I am grateful to this country because I was given the opportunity to vote in this country as a citizen of the Commonwealth but I was under no illusion then or now that discrimination of all kinds exists in this country which I dearly love. I stand and sing “God save the Queen” just as I do for “Jana Gana Mana” because I cannot deny my heritage even though India has disowned me by forcing me to surrender my passport. I support England and India in cricket but I have lost count of the number of times that I have been asked where my loyalties lie when both those countries play against each other. I felt that Ashwin’s dismissal of Buttler at the IPL was wrong not because I supported England but because it appears as if Ashwin intentionally delayed his normal release of the ball as stated in Law 41.16. Racism and discrimination in England whether consciously or otherwise exists and will not go away soon. I faced it when I first came into this country and even today I cannot help but wonder if confessing that I have Epilepsy or my name which reveals my ethnicity plays a role in missing opportunities.

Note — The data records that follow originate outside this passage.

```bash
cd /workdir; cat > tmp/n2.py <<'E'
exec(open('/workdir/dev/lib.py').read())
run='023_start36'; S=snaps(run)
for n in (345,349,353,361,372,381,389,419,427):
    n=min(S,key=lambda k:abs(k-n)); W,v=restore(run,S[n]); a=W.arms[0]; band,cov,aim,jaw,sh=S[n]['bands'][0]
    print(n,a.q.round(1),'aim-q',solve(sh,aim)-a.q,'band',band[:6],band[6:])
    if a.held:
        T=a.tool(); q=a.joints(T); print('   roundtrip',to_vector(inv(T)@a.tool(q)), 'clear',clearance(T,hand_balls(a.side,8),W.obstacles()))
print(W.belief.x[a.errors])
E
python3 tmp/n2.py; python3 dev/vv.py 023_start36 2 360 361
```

I have been called numerous names since the start of Black Lives Matter because I have said that a quota system should not exist in cricket, I have been vocal in questioning the reason why nothing was done when there were discriminatory related killings in India and for criticising Indians for saying things against Pakistanis. I have thankfully had more positive experiences than bad so I am hopeful for the future that things will continue to improve because everyone has started talking about racism and discrimination.

3 thoughts on “Cricket: A British Indian Perspective.

  1. Helen Devries says:

    Thank you for such a thoughtful post…as you say, one can be unpopular for not following the herd and trying to be objective, but the points you make need to be discussed – preferably with cool heads and not just emotion.
    Which side do you support when India meet England? Simple…you support the game of cricket. The Tebbit test could only have come from someone blind to the glory of the game.

    Liked by 1 person

    1. psoans says:

      I used to say that I supported cricket when India and England play but I took a decision after the 2000th Test at Lord’s between England and India to support England. I could empathise with Eoin Morgan when he didn’t sing “God Save The Queen” for personal reasons but was thrilled when he started singing it again. Cool heads should prevail but I was able to have a decent conversation with one person on BLM. The points needs to be discussed but it has only happened when caribcricket podcast discusses the lack of players of Indian origin in West Indies and when Harsha Bhogle had the interview with Kumar Sangakkara. India is economically too powerful in cricket and globally to cause a controversy with.